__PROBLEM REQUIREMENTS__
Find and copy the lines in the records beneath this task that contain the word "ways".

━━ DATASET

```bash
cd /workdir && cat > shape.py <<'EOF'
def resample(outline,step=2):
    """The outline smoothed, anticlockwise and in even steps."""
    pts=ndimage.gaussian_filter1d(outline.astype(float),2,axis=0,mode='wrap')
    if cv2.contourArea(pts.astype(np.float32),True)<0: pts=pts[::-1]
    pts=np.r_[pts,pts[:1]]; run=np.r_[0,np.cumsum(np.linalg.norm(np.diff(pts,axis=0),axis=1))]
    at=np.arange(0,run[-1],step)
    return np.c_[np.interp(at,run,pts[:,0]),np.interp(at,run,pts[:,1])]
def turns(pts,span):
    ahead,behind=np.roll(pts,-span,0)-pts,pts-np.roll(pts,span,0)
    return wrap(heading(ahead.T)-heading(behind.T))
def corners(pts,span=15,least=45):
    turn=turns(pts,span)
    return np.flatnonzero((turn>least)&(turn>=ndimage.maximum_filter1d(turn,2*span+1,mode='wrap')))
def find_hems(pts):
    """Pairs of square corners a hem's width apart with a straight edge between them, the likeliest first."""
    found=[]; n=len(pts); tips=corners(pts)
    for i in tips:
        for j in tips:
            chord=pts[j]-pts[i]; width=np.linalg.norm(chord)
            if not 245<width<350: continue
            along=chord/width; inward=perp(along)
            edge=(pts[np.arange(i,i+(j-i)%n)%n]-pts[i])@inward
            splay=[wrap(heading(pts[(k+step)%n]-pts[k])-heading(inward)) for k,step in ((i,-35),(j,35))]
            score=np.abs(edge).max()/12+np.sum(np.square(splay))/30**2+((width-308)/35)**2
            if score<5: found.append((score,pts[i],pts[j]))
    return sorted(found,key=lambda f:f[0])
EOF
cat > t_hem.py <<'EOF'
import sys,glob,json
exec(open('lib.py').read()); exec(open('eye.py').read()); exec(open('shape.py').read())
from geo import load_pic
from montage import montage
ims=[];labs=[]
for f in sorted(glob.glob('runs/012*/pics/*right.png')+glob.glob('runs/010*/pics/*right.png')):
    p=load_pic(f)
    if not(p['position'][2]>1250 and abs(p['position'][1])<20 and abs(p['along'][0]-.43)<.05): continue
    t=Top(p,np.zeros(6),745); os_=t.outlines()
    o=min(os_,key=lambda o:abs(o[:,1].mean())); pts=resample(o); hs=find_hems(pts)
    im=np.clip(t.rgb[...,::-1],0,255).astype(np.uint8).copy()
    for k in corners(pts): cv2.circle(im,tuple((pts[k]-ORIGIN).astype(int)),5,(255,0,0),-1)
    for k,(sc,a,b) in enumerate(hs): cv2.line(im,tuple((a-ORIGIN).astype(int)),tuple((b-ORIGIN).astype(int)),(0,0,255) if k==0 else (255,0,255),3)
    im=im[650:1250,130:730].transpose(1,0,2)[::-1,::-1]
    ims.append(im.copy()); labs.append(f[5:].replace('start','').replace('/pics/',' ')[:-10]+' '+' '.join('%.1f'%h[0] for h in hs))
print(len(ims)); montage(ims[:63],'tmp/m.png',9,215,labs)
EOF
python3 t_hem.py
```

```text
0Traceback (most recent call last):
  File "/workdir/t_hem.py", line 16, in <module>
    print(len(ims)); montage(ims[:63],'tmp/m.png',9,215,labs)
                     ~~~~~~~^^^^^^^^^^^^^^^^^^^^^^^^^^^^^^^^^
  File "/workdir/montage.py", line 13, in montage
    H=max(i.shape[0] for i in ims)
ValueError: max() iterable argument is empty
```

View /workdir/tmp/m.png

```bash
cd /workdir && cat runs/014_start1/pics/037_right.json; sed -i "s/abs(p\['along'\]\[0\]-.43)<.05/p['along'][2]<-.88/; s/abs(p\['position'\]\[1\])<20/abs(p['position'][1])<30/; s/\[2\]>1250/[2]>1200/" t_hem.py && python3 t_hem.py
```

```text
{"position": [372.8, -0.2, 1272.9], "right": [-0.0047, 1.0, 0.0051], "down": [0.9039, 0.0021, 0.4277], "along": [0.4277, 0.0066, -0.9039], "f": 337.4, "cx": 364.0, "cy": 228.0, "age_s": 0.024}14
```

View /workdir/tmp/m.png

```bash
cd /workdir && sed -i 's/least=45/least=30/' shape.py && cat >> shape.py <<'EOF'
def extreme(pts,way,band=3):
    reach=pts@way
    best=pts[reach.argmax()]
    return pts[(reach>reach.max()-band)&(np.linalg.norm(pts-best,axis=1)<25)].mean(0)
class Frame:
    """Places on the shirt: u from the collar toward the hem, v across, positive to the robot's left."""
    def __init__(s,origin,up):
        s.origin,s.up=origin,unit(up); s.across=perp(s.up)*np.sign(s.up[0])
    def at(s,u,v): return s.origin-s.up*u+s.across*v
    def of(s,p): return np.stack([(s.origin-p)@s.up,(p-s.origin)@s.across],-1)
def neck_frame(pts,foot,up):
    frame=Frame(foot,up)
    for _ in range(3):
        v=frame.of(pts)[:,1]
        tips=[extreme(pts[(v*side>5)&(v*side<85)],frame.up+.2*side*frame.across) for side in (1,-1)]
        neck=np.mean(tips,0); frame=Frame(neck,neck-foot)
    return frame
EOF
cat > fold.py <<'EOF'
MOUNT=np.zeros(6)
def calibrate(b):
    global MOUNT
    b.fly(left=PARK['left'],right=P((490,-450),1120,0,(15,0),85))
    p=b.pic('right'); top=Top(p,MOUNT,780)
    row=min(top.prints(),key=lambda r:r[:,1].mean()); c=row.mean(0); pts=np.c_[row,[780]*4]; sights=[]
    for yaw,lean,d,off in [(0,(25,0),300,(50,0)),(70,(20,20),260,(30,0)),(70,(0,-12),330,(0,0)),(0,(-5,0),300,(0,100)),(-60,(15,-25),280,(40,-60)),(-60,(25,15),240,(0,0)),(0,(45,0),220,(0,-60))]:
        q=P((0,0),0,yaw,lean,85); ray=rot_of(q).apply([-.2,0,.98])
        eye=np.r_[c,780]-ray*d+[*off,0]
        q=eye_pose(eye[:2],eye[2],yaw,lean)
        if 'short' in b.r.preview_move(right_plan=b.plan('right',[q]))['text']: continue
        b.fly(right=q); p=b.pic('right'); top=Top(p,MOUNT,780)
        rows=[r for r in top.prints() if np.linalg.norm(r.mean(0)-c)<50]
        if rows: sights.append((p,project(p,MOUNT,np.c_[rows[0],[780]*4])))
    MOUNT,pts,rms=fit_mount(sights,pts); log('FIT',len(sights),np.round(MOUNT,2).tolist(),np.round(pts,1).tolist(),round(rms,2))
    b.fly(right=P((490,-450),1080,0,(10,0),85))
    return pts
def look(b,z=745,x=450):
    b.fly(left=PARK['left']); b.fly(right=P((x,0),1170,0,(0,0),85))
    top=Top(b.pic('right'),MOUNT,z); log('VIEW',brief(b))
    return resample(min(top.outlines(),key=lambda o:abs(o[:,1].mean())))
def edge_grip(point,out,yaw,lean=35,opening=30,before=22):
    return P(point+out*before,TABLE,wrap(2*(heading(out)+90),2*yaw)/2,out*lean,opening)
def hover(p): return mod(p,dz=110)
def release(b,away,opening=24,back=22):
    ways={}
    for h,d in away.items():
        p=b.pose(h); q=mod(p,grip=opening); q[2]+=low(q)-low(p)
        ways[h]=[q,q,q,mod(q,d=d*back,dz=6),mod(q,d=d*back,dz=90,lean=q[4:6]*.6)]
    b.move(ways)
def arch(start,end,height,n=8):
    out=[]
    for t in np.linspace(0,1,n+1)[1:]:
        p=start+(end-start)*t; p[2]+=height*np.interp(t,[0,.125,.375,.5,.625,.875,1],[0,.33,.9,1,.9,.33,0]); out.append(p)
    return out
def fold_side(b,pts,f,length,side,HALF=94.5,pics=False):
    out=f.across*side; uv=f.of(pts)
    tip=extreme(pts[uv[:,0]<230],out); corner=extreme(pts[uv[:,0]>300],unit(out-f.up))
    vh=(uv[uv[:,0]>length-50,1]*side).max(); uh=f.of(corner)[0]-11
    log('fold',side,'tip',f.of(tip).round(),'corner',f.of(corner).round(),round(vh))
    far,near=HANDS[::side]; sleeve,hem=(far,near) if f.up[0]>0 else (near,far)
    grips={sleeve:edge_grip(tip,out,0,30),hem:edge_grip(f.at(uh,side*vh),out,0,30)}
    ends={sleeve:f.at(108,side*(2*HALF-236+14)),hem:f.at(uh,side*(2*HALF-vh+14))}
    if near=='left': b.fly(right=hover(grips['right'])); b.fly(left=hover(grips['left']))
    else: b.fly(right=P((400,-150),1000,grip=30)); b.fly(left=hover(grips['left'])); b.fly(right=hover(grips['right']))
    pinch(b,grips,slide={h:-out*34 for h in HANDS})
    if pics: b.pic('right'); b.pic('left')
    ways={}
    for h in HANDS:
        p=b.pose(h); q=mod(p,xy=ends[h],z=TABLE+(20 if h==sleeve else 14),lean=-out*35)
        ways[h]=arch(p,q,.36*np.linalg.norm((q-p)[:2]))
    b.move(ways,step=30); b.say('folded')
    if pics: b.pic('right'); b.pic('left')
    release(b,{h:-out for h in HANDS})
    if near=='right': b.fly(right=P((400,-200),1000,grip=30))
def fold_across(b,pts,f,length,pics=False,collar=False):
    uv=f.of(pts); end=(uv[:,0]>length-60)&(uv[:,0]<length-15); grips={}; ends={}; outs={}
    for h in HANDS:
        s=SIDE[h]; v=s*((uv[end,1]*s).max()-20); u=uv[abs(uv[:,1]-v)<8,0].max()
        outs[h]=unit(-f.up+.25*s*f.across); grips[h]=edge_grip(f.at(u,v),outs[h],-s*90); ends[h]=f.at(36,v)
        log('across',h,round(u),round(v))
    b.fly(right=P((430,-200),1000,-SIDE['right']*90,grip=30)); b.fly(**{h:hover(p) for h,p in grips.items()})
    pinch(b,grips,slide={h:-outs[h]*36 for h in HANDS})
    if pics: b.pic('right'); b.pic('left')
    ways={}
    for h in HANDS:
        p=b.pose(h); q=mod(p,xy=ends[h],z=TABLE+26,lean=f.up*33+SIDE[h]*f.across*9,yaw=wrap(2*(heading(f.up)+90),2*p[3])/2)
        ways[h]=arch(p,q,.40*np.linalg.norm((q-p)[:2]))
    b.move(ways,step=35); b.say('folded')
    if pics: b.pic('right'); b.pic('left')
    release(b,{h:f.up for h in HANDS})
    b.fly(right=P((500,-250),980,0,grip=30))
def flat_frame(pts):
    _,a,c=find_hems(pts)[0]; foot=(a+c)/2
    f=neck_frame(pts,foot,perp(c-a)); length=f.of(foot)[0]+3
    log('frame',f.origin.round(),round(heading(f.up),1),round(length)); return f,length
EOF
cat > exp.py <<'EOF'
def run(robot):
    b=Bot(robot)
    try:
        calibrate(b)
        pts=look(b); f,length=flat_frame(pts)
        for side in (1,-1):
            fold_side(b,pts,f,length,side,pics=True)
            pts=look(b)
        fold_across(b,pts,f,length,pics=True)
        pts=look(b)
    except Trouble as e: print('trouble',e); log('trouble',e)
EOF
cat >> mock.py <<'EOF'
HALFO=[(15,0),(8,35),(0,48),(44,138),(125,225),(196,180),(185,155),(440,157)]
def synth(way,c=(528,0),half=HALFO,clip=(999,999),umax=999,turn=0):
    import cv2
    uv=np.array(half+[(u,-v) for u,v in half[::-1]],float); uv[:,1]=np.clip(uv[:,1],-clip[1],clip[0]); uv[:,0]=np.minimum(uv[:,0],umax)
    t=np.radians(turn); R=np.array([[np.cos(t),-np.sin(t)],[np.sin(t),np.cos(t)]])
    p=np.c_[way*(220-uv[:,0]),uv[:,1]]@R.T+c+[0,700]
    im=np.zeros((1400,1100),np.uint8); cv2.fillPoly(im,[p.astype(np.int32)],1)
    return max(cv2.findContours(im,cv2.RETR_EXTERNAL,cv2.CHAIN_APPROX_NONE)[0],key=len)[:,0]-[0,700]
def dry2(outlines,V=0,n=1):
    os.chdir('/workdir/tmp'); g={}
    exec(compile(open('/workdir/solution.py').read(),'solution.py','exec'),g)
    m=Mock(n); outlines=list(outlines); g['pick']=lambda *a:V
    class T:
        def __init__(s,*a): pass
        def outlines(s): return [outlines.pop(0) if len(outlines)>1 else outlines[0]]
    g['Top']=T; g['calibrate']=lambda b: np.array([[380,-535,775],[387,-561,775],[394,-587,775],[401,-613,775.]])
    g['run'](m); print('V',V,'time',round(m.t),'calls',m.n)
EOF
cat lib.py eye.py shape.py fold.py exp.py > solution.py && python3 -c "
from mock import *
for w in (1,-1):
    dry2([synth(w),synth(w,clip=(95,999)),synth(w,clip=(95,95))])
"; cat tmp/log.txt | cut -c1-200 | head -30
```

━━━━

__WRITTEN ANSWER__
    ways={}
        ways[h]=[q,q,q,mod(q,d=d*back,dz=6),mod(q,d=d*back,dz=90,lean=q[4:6]*.6)]
    b.move(ways)
    ways={}
        ways[h]=arch(p,q,.36*np.linalg.norm((q-p)[:2]))
    b.move(ways,step=30); b.say('folded')
    ways={}
        ways[h]=arch(p,q,.40*np.linalg.norm((q-p)[:2]))
    b.move(ways,step=35); b.say('folded')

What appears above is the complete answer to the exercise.